I’ve been extremely fortunate to run marathons ranging from the breath-taking beauty of the “Big Sur” in Carmel, CA, to the New York City event, which meanders through all five boroughs. They’re both 26.219 miles long.

And everyone I’ve known who’s ever run a marathon eventually “hits the wall” toward the end. The body is tapped out of the fuel needed to continue running, it starts to feel like jello, and your whole world shrinks to the size of a ping-pong ball.

Boiling it down, the Kaiser report essentially says America is now, or very soon will be, hitting the same type of wall with the cost of immuno-oncology (IO) therapy.

And although the report doesn’t say it explicitly, this nation will not be able to afford to make this wondrous treatment available to everyone. Do the math per Kaiser’s whole cost-of-care calculation–not just the cost of the “medicine,”–and it becomes quite clear.

In simple terms, the dilemma, already faced in other “rich” nations like the UK and Canada, is we all want personalized medicine. But at a total cost-of-care price of around $1.5 million per patient, who is going to pay for it?

As I’ve written before, most insurance companies will only pay for the standard treatments, and they will only consider cellular therapy when all other options fail. Ideally, we use our own immune system to fight cancer, and the therapy would be a one-event cure as opposed to traditional treatments including checkpoint inhibitors, where the patient takes the med for a specific period of time and hopes the cancer is eradicated.

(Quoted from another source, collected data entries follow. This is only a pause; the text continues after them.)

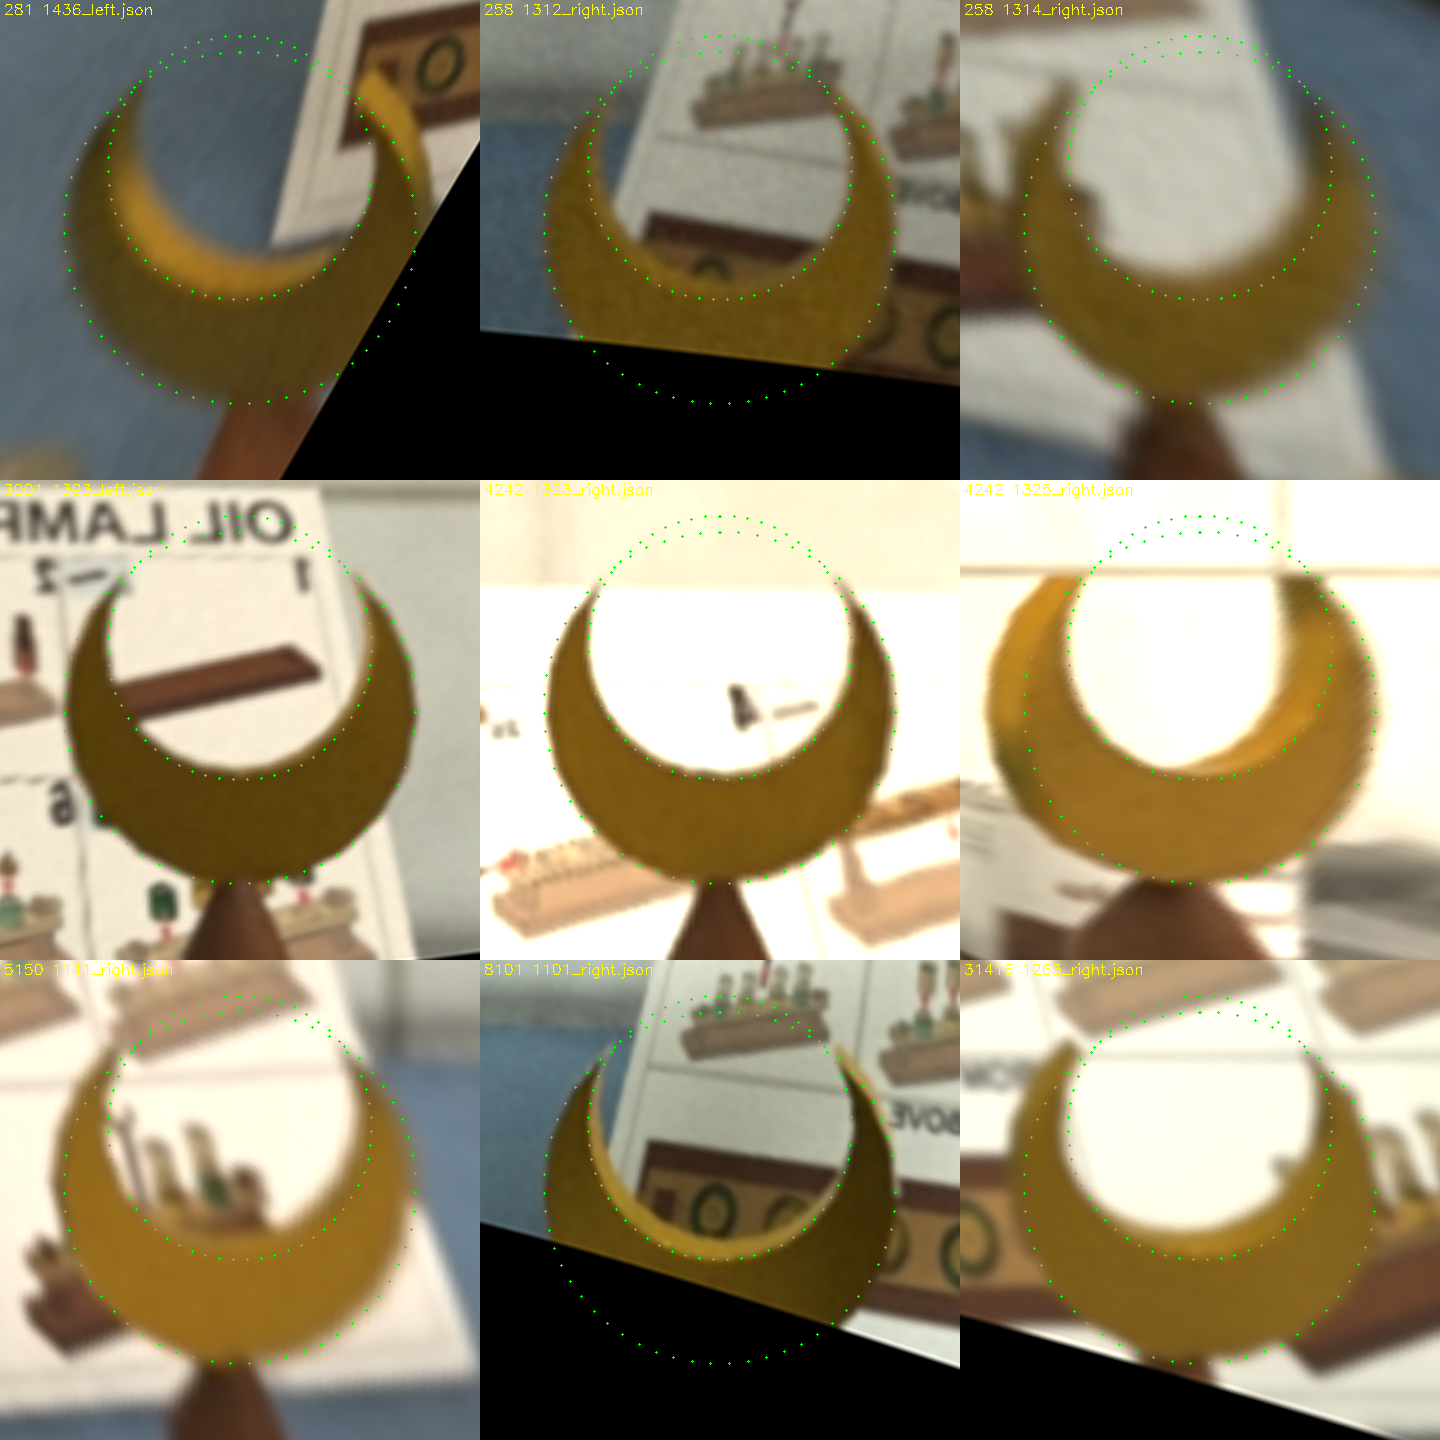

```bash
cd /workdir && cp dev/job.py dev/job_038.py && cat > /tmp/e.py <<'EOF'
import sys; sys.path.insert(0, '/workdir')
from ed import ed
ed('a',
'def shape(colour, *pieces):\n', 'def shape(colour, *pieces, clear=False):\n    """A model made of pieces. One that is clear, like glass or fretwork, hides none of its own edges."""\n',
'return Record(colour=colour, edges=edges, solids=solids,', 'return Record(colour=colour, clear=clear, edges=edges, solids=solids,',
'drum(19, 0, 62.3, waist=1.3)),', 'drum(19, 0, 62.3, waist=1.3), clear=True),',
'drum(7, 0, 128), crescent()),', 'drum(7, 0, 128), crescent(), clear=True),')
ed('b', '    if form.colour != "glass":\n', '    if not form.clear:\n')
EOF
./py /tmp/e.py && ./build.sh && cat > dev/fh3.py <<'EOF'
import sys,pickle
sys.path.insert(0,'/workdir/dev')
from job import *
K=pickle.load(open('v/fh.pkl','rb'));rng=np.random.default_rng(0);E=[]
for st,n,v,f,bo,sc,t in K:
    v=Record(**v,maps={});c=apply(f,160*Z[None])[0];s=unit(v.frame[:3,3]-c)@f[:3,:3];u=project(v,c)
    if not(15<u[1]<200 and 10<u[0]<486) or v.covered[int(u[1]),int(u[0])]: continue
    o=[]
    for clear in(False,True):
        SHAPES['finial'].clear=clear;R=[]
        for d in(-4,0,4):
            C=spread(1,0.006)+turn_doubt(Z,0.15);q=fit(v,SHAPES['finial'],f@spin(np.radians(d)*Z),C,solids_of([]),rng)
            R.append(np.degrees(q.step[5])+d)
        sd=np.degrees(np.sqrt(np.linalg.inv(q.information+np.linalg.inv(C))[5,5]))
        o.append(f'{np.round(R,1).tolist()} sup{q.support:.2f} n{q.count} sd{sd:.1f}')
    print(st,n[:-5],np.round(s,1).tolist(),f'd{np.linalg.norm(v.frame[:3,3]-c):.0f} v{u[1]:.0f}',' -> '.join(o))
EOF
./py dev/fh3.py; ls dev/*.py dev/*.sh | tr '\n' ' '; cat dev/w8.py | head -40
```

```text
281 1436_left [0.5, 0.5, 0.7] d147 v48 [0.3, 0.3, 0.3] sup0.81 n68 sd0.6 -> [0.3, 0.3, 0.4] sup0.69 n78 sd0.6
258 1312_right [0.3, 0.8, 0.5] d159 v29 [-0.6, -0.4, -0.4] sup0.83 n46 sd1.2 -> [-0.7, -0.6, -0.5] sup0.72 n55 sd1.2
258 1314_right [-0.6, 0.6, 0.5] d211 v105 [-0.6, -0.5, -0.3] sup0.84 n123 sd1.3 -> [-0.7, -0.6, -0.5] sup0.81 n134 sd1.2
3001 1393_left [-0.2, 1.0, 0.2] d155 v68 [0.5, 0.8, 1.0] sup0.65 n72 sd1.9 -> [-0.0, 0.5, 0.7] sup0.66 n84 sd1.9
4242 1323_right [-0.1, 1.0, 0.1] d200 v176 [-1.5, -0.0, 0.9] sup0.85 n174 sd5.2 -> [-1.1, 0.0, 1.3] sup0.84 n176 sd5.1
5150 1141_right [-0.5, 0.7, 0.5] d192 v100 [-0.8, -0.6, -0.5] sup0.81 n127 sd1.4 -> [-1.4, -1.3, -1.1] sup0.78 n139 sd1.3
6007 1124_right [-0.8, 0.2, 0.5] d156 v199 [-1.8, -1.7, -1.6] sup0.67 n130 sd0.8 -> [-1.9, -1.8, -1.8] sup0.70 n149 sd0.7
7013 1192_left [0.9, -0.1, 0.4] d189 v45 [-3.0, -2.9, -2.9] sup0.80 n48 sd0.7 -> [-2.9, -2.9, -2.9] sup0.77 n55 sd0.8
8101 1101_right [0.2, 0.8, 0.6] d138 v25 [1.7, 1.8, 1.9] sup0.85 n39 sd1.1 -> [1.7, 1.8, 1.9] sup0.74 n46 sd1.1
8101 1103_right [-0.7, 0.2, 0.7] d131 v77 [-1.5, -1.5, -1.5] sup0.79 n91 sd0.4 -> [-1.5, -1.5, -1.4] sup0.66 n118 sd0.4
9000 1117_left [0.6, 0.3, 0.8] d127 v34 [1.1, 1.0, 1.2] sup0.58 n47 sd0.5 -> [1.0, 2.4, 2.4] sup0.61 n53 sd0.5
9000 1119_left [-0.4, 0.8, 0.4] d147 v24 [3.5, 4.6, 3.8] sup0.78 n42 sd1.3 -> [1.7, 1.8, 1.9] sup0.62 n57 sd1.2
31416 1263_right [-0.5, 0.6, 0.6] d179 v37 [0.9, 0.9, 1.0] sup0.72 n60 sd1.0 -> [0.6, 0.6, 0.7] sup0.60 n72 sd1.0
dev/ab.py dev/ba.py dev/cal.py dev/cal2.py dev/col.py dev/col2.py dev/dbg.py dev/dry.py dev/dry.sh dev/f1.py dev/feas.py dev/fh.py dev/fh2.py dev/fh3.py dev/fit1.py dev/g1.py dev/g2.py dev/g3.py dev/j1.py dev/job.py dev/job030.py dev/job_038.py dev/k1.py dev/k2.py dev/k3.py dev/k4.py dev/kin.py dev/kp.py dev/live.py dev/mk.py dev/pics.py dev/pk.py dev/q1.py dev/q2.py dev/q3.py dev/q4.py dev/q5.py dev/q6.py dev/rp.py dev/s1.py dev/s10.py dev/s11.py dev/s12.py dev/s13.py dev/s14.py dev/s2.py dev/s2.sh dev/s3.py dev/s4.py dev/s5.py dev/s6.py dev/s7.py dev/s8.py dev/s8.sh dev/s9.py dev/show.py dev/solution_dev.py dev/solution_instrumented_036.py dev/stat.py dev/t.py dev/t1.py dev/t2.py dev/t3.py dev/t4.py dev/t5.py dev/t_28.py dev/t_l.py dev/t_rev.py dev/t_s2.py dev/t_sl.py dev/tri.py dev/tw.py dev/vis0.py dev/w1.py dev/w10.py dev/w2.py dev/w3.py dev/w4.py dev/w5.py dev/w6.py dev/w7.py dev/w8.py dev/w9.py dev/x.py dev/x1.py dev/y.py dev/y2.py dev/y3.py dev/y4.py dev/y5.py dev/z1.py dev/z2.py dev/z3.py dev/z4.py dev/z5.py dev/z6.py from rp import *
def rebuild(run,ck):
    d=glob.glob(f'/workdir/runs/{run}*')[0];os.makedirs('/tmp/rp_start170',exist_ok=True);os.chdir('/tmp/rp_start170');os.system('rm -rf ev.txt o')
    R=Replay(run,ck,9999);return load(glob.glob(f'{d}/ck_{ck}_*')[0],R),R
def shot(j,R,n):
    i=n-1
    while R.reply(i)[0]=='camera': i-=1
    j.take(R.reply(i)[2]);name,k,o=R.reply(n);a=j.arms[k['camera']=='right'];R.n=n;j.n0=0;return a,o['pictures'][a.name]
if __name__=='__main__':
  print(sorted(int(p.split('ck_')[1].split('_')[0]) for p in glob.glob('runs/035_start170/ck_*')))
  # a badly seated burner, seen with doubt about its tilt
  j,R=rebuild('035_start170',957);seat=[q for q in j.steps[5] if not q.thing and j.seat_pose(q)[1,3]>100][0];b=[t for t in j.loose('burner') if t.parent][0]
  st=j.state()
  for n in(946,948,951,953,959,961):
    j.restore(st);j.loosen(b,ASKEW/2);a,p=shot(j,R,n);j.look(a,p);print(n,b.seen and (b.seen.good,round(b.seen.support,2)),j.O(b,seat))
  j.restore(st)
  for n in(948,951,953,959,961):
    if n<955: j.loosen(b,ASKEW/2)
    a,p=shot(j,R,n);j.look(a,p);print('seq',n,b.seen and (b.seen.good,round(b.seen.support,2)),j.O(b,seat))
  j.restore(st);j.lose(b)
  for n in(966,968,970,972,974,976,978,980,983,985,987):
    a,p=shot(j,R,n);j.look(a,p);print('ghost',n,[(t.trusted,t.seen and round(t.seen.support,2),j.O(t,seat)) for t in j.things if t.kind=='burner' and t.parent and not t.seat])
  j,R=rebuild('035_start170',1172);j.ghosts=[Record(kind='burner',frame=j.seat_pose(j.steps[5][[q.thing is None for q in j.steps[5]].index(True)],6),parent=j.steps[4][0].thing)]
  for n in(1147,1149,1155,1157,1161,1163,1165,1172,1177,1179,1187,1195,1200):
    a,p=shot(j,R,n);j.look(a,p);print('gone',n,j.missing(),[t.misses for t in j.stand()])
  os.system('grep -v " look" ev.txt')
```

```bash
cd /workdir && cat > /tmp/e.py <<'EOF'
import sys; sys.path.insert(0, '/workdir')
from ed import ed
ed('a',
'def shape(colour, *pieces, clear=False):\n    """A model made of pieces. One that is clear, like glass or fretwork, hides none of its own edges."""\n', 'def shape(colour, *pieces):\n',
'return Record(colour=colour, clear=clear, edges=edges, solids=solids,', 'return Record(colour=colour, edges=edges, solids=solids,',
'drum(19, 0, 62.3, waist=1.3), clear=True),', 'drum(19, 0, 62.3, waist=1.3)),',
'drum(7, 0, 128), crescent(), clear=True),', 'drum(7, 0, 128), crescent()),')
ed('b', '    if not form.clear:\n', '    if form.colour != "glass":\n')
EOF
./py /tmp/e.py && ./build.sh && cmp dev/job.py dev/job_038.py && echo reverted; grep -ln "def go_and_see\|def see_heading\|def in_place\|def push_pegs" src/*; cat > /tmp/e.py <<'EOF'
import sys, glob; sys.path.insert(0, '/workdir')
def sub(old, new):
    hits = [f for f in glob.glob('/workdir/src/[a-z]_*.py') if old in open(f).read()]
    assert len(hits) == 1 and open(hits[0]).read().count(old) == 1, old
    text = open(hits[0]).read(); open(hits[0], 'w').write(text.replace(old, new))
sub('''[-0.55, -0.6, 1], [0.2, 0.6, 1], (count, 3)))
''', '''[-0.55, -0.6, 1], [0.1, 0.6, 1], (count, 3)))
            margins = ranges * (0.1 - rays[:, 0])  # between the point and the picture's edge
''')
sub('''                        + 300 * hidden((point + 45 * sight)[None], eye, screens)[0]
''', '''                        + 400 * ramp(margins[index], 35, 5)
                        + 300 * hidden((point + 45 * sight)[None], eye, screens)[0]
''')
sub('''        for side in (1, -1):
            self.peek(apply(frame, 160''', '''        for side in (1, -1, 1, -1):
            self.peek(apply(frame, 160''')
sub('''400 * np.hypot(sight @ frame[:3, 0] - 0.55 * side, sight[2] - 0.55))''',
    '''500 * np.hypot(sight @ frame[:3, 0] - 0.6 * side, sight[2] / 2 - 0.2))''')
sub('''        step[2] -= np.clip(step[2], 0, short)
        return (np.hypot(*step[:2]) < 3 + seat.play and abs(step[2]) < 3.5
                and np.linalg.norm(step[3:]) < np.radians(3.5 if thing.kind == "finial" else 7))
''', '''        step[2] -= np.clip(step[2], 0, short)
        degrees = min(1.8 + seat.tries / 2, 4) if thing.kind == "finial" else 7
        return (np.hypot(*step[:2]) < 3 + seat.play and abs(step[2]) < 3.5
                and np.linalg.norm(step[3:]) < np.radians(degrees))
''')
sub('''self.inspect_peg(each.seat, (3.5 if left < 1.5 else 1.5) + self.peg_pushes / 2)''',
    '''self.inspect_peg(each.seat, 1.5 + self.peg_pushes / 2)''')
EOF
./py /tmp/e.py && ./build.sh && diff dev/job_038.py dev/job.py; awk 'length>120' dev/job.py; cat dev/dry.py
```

Adding insult to injury, a new study shows that many of these pricey cancer drugs don’t even work.

Bottom Line:

The payer determines who gets access to these extremely costly “wonder drugs.” That’s because insurance companies will not pay for a new therapy unless it is proven that it works and is in fact a “cure” (equals no relapse after initial remission) by their standards not just the FDA’s. It also must be proven to be safe and save the insurance company money.

Steve's Take: We need a national solution to paying for expensive new #genetherapy treatments Click To Tweet

But in order to ascertain this, economic data must be collected for a predetermined period of time not just to demonstrate these factors, but also that the med saves the company money compared to “standard of care” treatment. This can be generic versions of the drug or biosimilar of a biologic drug.

If the insurance company will not cover the ultra-expensive, single-dose therapy, then the patient or family will. Most patients and families cannot afford these potential cures and they instead will be forced to rely upon the standard treatment(s) and cross their fingers.

One intractable dilemma, however, is that as people live longer, they require more health care because of additional diseases or disorders concurrent with a primary disease or disorder like cancer. These comorbidities, as they are known, automatically jack up the cost of care.

To prevent healthcare costs from mushrooming out of control, especially now with CAR-T and other budding programs, the entire US healthcare system has to shift in a fundamental manner not seriously addressed in either Obamacare or the recent GOP proposals to repeal and replace it.

As in the UK and Canada, among other nations, we need to alter our national mindset so everyone unconsciously practices preventive car and takes responsibility for their health, embraces the notion of treating patients with the right drug–with the freedom of advanced technology being covered by insurance.

We’re now “hitting the wall” on the cost issue. Whether it’s a universal payer system, a government-run and -funded system or a hybrid like it is currently, we’re much closer with these new gene therapies to making a national decision which way we’re going.